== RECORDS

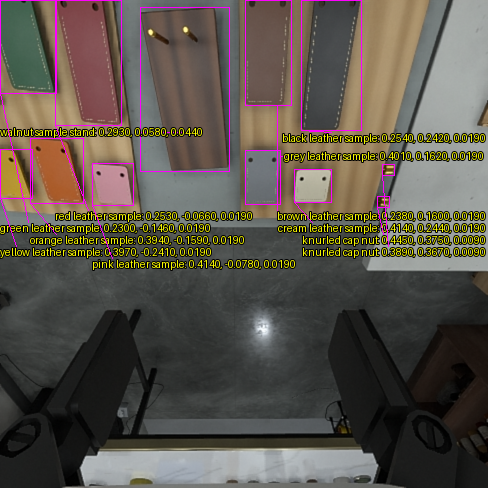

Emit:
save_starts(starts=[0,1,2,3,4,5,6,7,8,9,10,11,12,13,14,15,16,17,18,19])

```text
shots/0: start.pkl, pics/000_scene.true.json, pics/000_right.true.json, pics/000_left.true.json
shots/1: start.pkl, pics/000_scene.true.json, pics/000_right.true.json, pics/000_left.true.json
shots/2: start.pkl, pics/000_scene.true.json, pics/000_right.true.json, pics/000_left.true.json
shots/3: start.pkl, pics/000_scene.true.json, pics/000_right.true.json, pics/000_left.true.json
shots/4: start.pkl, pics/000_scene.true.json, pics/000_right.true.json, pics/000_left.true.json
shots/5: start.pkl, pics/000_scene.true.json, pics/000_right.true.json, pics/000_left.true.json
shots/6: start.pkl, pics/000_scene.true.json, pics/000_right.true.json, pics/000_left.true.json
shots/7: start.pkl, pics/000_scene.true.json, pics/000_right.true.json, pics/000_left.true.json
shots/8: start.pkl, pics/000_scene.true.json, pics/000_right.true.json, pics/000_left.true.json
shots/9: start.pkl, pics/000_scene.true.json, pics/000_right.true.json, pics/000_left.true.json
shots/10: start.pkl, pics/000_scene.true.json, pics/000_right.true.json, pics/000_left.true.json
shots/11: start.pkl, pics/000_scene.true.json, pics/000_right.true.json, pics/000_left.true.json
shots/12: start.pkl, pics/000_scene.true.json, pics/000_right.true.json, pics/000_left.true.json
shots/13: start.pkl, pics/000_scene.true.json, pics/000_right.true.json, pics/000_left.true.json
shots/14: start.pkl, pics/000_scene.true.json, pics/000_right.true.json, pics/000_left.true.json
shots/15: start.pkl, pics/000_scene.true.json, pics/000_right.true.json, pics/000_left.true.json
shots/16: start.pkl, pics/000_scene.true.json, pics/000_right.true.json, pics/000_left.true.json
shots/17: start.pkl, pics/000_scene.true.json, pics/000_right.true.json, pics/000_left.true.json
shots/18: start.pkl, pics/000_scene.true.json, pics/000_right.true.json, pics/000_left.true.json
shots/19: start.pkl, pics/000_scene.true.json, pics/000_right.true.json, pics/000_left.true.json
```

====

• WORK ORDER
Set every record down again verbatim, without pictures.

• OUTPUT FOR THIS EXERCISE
Emit:
save_starts(starts=[0,1,2,3,4,5,6,7,8,9,10,11,12,13,14,15,16,17,18,19])

```text
shots/0: start.pkl, pics/000_scene.true.json, pics/000_right.true.json, pics/000_left.true.json
shots/1: start.pkl, pics/000_scene.true.json, pics/000_right.true.json, pics/000_left.true.json
shots/2: start.pkl, pics/000_scene.true.json, pics/000_right.true.json, pics/000_left.true.json
shots/3: start.pkl, pics/000_scene.true.json, pics/000_right.true.json, pics/000_left.true.json
shots/4: start.pkl, pics/000_scene.true.json, pics/000_right.true.json, pics/000_left.true.json
shots/5: start.pkl, pics/000_scene.true.json, pics/000_right.true.json, pics/000_left.true.json
shots/6: start.pkl, pics/000_scene.true.json, pics/000_right.true.json, pics/000_left.true.json
shots/7: start.pkl, pics/000_scene.true.json, pics/000_right.true.json, pics/000_left.true.json
shots/8: start.pkl, pics/000_scene.true.json, pics/000_right.true.json, pics/000_left.true.json
shots/9: start.pkl, pics/000_scene.true.json, pics/000_right.true.json, pics/000_left.true.json
shots/10: start.pkl, pics/000_scene.true.json, pics/000_right.true.json, pics/000_left.true.json
shots/11: start.pkl, pics/000_scene.true.json, pics/000_right.true.json, pics/000_left.true.json
shots/12: start.pkl, pics/000_scene.true.json, pics/000_right.true.json, pics/000_left.true.json
shots/13: start.pkl, pics/000_scene.true.json, pics/000_right.true.json, pics/000_left.true.json
shots/14: start.pkl, pics/000_scene.true.json, pics/000_right.true.json, pics/000_left.true.json
shots/15: start.pkl, pics/000_scene.true.json, pics/000_right.true.json, pics/000_left.true.json
shots/16: start.pkl, pics/000_scene.true.json, pics/000_right.true.json, pics/000_left.true.json
shots/17: start.pkl, pics/000_scene.true.json, pics/000_right.true.json, pics/000_left.true.json
shots/18: start.pkl, pics/000_scene.true.json, pics/000_right.true.json, pics/000_left.true.json
shots/19: start.pkl, pics/000_scene.true.json, pics/000_right.true.json, pics/000_left.true.json
```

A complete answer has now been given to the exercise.